If a force majeure event continues for more than sixty (60) days, either party may terminate this Agreement upon written notice without liability, subject to Section 12 (Data Handling on Termination).
This Agreement shall be governed by and construed in accordance with the laws of the State of Delaware, United States of America, without regard to its conflict of laws principles.
Each party irrevocably submits to the exclusive jurisdiction of the state and federal courts located in the State of Delaware for the resolution of any disputes arising out of or relating to this Agreement.

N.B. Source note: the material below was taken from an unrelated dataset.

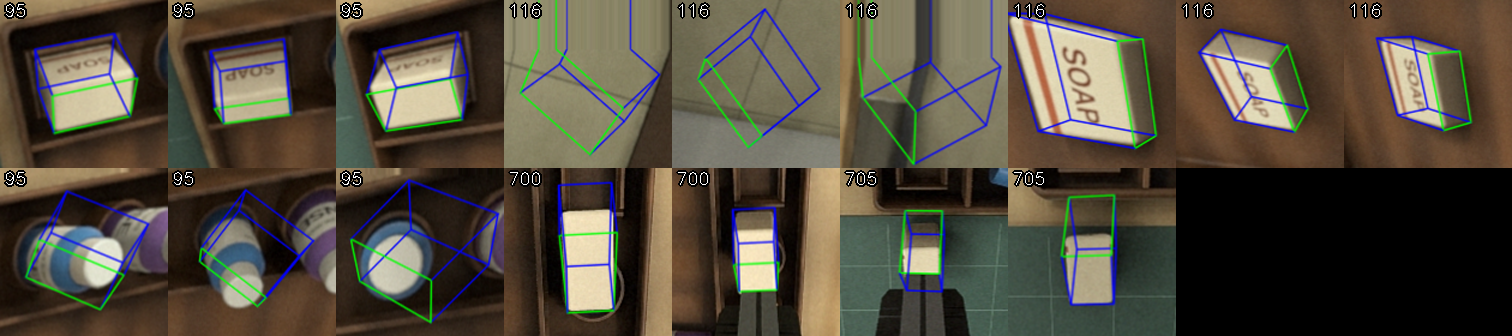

EACH PARTY IRREVOCABLY WAIVES ANY RIGHT TO TRIAL BY JURY IN ANY ACTION, PROCEEDING, OR COUNTERCLAIM ARISING OUT OF OR RELATING TO THIS AGREEMENT.
In any action or proceeding to enforce this Agreement, the prevailing party shall be entitled to recover its reasonable attorneys' fees and costs from the non-prevailing party.
This Agreement, together with all Orders, the Service Level Agreement, Support Terms, Privacy Policy, and any Data Processing Addendum, constitutes the entire agreement between the parties with respect to the subject matter hereof and supersedes all prior or contemporaneous agreements, understandings, or representations, whether written or oral.
Cloud Posse may update this Agreement from time to time. Material changes will be communicated to Customer via email or notice through the Service at least thirty (30) days before they take effect. Continued use of the Service after the effective date of the updated Agreement constitutes acceptance of the changes.
If any provision of this Agreement is held to be invalid or unenforceable, the remaining provisions shall continue in full force and effect, and the invalid or unenforceable provision shall be modified to the minimum extent necessary to make it valid and enforceable.
The failure of either party to enforce any right or provision of this Agreement shall not constitute a waiver of such right or provision. Any waiver must be in writing and signed by the waiving party.
Customer may not assign this Agreement without Cloud Posse's prior written consent, except in connection with a merger, acquisition, or sale of all or substantially all of Customer's assets. Cloud Posse may assign this Agreement without restriction. Any attempted assignment in violation of this Section is void.
All notices under this Agreement must be in writing and shall be deemed given when: (a) delivered personally; (b) sent by confirmed email; or (c) sent by nationally recognized overnight courier, addressed to the party at the address specified in the applicable Order or to such other address as the party may designate in writing.
The parties are independent contractors. Nothing in this Agreement creates a partnership, joint venture, agency, or employment relationship between the parties.
Customer shall comply with all applicable export control laws and regulations in its use of the Service.